Santa and the TSA.2010-12-14 at 9.29.53 PM

I remember as a child watching over and again the post-World War II movie Miracle on 34th St. (1947), a story about a man who looks rather like the elfish chap above and is institutionalized as insane when he declares himself to be Kris Kringle—the real Santa Claus.  Claiming to be Santa Claus, it seems, can be something of a threat to public safety, and it is only with the help of a lawyer who persuades the local post office to deliver thousands of children’s letters addressed to “Santa Claus” to his client that he is able to get the state to acknowledge his true identity and thus establish his sanity.  And the moral of the story was that sometimes it isn’t such a bad idea to believe in fantasies—or miracles—at least a little bit.

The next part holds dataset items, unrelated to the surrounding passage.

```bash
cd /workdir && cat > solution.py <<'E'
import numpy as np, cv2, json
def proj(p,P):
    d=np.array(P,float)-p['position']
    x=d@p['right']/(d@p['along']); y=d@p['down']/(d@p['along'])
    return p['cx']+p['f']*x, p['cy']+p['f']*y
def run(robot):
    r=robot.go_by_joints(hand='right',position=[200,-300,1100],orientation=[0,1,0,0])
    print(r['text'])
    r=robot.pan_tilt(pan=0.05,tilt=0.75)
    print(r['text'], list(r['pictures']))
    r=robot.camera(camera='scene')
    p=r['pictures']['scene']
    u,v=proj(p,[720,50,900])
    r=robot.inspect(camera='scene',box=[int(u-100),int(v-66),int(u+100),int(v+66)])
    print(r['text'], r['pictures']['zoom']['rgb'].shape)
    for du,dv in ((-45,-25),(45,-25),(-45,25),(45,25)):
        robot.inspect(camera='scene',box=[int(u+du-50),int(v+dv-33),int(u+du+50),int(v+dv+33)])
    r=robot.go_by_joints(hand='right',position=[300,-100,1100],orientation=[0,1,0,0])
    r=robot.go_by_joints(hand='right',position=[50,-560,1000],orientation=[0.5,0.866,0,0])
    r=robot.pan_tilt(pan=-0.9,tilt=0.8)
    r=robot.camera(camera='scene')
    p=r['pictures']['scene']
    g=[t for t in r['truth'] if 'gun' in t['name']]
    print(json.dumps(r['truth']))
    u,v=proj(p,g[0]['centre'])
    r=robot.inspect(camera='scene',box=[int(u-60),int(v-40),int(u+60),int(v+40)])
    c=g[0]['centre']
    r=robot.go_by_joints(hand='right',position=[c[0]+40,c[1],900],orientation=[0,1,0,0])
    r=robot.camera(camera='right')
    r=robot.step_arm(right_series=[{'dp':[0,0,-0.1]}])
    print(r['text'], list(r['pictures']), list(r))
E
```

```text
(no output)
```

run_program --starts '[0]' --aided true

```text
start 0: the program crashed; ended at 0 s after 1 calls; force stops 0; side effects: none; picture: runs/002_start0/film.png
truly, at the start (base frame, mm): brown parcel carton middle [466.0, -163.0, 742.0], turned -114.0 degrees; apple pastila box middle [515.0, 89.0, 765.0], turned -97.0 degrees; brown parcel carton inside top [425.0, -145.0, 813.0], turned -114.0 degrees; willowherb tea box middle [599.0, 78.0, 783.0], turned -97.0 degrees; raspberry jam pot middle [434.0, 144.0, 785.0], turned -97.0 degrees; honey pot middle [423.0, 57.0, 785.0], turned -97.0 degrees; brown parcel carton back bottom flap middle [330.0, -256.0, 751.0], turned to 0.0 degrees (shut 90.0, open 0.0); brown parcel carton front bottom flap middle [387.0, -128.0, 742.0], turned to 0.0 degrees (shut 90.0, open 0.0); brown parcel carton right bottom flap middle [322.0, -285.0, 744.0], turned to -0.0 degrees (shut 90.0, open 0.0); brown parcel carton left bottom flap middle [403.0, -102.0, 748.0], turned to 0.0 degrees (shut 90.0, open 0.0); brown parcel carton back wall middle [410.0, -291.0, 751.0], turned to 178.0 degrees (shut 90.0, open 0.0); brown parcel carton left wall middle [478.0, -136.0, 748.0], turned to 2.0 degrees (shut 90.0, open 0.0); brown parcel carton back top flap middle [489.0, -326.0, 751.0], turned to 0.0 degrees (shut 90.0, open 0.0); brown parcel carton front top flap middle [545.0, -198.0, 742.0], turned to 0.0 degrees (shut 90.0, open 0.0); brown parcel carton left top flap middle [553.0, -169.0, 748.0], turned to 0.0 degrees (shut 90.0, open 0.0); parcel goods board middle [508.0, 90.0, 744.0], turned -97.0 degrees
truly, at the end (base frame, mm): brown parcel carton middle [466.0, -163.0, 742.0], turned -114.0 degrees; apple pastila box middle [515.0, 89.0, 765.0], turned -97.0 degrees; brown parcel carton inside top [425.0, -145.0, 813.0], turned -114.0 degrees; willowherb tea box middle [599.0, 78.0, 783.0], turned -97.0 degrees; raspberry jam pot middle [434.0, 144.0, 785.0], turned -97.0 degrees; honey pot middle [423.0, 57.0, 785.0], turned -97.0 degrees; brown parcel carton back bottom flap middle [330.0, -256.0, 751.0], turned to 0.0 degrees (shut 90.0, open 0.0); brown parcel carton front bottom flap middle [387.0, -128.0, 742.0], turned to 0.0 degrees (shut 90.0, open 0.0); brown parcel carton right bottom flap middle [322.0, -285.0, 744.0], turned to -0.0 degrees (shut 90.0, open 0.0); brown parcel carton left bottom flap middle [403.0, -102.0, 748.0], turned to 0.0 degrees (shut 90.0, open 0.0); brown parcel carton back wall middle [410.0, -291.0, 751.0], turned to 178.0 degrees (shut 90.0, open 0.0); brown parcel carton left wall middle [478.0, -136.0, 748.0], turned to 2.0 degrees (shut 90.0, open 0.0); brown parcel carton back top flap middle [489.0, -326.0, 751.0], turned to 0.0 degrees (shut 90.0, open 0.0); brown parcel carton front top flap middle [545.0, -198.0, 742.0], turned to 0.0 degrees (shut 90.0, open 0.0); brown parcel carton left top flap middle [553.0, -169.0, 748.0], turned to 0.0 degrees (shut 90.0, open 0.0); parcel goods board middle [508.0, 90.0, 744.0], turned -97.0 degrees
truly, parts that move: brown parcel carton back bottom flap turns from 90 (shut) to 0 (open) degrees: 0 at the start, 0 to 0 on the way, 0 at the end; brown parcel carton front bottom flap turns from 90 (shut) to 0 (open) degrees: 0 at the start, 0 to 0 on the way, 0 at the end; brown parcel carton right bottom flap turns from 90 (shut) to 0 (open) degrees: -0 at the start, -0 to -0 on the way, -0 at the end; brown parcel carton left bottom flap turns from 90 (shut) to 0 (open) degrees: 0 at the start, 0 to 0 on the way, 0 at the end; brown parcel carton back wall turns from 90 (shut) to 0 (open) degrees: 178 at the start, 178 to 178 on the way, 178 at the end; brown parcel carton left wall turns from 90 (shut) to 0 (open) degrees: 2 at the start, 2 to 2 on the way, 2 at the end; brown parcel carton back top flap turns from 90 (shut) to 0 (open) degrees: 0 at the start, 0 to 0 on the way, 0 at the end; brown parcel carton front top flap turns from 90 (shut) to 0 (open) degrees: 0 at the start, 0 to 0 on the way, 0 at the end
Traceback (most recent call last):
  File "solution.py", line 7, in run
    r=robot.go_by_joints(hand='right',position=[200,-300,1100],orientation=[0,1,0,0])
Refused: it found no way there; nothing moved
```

Of course, that was then and this is now.  The late 1940s were something of an age of anxiety, to be sure, but now we live in the so-called age of terror.  And today, not even an army of ACLU lawyers can save Santa  Claus from the indignities of being patted and probed by the woman in uniform wearing the rubber blue glove.  After all, in an age of terror anyone can be hiding a bomb inside his or her clothing: pilots, grandmothers, and even babies in blankets.  Why should Old St. Nick be any different?  And really, what is the loss of a “little” dignity—in some ways just another fantasy of public decorum—in the interest of maintaining national security and public safety?  Or so we are told.

My initial impulse upon seeing the photograph above was to smile at the incongruity of a fantasy figure being treated by the apparatus of a national security state as if he were real and wondering who the sane and the insane might be.  But then it struck me that there was nothing amusing here at all.  That indeed, what we are looking at is a very real and tragic sluice of contemporary life, a world in which even our most hopeful fantasies have been taken away and no one seems to notice … or maybe even care. Notice the man on the left who doesn’t appear to be paying any attention whatsoever—or for that matter to even see—what is going on before him.  Perhaps he is absorbed by the task of preparing himself for the blue glove, or maybe he just doesn’t want to get involved.  But in any case, he remains passive and compliant—rather like Santa himself—and that might be the most troubling point of all as it suggests that just maybe the terrorists have already won.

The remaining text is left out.